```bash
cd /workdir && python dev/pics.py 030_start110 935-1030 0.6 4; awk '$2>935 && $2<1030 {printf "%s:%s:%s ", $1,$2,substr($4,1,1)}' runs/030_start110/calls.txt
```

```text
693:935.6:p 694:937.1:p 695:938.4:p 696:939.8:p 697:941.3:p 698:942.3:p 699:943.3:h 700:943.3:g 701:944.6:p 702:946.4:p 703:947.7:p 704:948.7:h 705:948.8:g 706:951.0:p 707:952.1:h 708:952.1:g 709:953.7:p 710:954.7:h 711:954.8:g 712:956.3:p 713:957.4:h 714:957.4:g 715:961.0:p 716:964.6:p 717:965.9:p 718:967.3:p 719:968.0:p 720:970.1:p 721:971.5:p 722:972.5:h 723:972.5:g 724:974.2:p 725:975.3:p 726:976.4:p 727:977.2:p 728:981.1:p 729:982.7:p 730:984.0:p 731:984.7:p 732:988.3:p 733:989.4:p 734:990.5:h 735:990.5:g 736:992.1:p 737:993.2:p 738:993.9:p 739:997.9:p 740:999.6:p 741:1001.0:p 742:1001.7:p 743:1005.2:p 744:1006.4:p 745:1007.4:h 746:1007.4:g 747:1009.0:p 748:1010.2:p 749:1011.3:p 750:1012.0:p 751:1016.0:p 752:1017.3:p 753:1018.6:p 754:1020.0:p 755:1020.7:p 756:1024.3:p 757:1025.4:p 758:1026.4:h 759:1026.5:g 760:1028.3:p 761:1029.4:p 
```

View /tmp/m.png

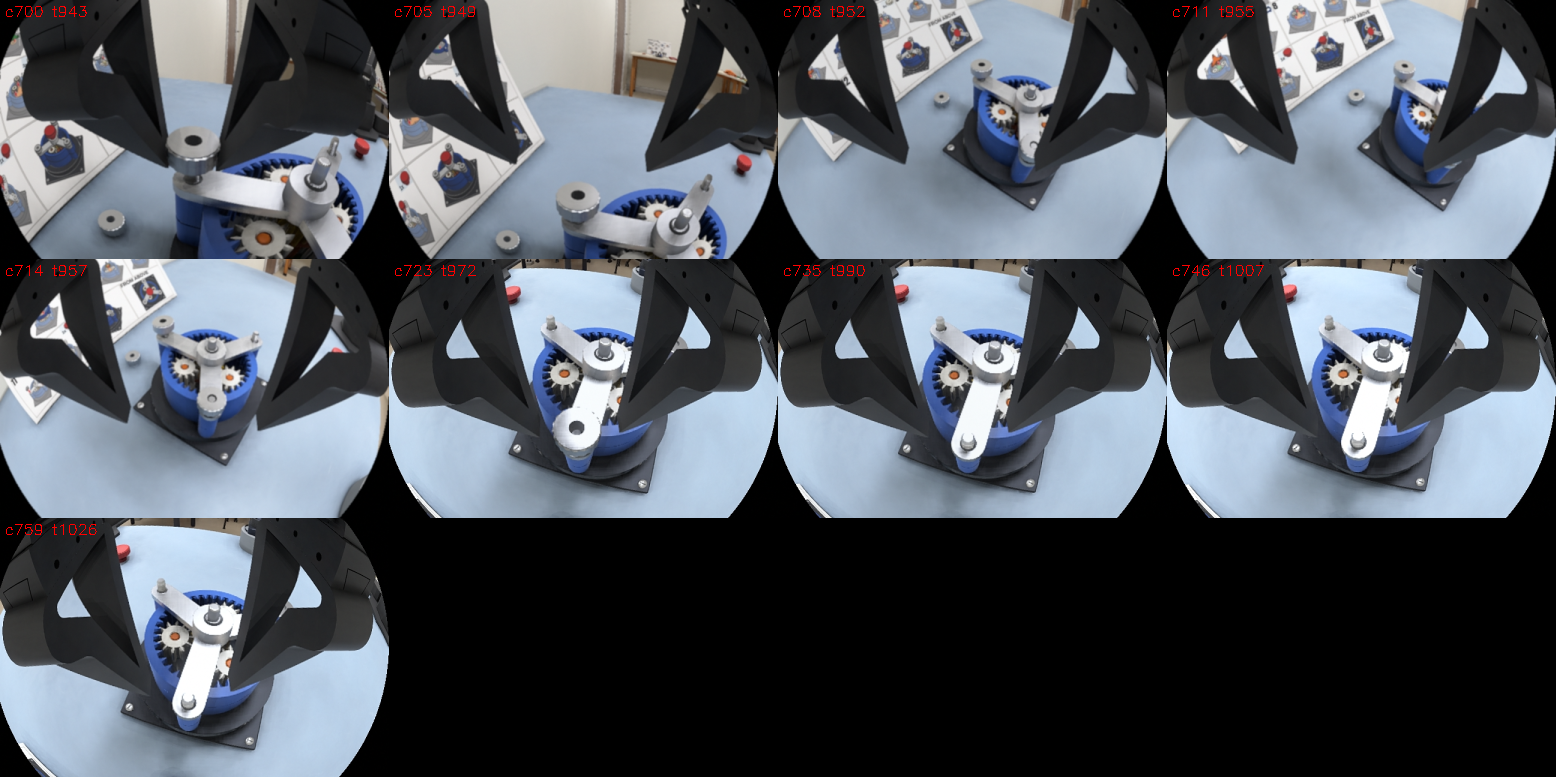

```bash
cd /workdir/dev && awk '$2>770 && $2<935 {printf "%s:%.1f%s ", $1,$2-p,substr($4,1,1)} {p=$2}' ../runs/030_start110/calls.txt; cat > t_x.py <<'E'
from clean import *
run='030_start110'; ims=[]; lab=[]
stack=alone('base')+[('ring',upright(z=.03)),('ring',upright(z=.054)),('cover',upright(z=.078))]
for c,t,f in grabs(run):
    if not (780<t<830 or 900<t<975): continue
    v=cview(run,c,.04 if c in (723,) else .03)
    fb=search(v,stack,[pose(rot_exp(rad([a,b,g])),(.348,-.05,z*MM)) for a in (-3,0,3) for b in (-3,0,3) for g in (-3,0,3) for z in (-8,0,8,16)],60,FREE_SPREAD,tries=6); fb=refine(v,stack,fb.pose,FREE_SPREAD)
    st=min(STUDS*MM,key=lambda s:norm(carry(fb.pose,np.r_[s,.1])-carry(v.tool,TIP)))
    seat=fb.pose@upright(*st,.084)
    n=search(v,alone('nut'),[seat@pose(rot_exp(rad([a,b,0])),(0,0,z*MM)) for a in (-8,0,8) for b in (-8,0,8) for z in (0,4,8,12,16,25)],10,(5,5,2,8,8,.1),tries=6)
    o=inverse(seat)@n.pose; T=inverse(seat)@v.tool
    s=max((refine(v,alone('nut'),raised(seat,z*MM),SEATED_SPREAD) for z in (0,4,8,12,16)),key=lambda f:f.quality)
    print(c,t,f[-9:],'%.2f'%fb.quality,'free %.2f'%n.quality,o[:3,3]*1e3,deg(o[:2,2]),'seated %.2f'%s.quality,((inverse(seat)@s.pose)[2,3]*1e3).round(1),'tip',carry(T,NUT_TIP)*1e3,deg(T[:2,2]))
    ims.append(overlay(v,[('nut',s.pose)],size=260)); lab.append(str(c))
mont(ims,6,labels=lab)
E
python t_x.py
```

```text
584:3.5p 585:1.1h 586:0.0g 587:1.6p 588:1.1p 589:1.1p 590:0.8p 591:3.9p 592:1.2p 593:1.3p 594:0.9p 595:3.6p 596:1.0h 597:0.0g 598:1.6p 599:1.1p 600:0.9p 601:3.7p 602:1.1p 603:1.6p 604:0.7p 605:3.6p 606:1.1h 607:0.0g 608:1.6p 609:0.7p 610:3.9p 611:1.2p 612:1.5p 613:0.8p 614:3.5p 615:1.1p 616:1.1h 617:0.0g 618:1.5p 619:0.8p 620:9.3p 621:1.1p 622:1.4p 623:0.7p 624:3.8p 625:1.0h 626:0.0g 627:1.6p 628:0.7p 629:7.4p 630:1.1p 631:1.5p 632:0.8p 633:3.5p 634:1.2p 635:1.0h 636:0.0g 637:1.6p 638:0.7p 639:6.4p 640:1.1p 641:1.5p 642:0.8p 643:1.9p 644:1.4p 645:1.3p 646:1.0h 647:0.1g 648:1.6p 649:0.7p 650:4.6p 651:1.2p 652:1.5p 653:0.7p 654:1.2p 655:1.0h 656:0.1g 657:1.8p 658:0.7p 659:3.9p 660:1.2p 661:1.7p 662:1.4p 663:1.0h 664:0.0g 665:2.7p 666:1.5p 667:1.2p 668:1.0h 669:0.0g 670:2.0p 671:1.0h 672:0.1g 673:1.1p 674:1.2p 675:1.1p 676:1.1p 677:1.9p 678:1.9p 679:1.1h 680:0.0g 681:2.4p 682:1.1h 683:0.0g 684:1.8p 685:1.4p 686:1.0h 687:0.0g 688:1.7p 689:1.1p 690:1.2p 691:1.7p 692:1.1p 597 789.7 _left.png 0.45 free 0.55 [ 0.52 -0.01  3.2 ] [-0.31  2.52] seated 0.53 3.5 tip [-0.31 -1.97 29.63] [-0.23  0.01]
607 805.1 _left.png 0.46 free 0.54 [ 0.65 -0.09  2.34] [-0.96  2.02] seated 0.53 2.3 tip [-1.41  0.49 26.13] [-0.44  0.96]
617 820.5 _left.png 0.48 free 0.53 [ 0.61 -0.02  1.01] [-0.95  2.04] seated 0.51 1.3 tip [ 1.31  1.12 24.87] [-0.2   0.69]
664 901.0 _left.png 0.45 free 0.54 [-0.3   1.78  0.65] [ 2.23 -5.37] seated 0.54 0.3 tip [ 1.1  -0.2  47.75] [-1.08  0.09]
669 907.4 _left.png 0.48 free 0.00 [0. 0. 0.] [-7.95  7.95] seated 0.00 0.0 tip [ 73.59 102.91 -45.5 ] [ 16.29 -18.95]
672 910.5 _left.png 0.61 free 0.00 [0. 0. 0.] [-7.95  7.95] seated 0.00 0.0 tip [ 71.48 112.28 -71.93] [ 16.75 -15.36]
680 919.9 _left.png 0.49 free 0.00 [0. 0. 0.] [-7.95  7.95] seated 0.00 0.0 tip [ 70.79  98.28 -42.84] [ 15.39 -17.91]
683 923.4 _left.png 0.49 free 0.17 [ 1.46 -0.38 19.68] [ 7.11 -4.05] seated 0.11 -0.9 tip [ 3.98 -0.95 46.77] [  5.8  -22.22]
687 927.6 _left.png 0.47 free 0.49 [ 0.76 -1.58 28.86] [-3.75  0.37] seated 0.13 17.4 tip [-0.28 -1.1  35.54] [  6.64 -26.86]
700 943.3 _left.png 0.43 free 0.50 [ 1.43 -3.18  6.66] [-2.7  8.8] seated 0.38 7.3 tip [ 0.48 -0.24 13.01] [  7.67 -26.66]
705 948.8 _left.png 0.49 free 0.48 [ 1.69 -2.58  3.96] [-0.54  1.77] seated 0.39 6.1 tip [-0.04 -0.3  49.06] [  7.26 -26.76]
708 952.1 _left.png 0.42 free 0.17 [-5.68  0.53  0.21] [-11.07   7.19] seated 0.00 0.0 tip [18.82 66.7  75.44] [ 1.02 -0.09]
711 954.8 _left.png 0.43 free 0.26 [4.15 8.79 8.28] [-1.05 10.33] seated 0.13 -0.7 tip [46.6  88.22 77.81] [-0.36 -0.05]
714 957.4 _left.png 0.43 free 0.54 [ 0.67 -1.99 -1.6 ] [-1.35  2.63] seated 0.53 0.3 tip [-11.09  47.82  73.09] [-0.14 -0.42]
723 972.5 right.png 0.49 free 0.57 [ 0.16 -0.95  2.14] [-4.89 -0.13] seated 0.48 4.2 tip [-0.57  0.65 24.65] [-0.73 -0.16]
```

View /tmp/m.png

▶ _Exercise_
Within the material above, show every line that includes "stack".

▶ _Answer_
stack=alone('base')+[('ring',upright(z=.03)),('ring',upright(z=.054)),('cover',upright(z=.078))]
    fb=search(v,stack,[pose(rot_exp(rad([a,b,g])),(.348,-.05,z*MM)) for a in (-3,0,3) for b in (-3,0,3) for g in (-3,0,3) for z in (-8,0,8,16)],60,FREE_SPREAD,tries=6); fb=refine(v,stack,fb.pose,FREE_SPREAD)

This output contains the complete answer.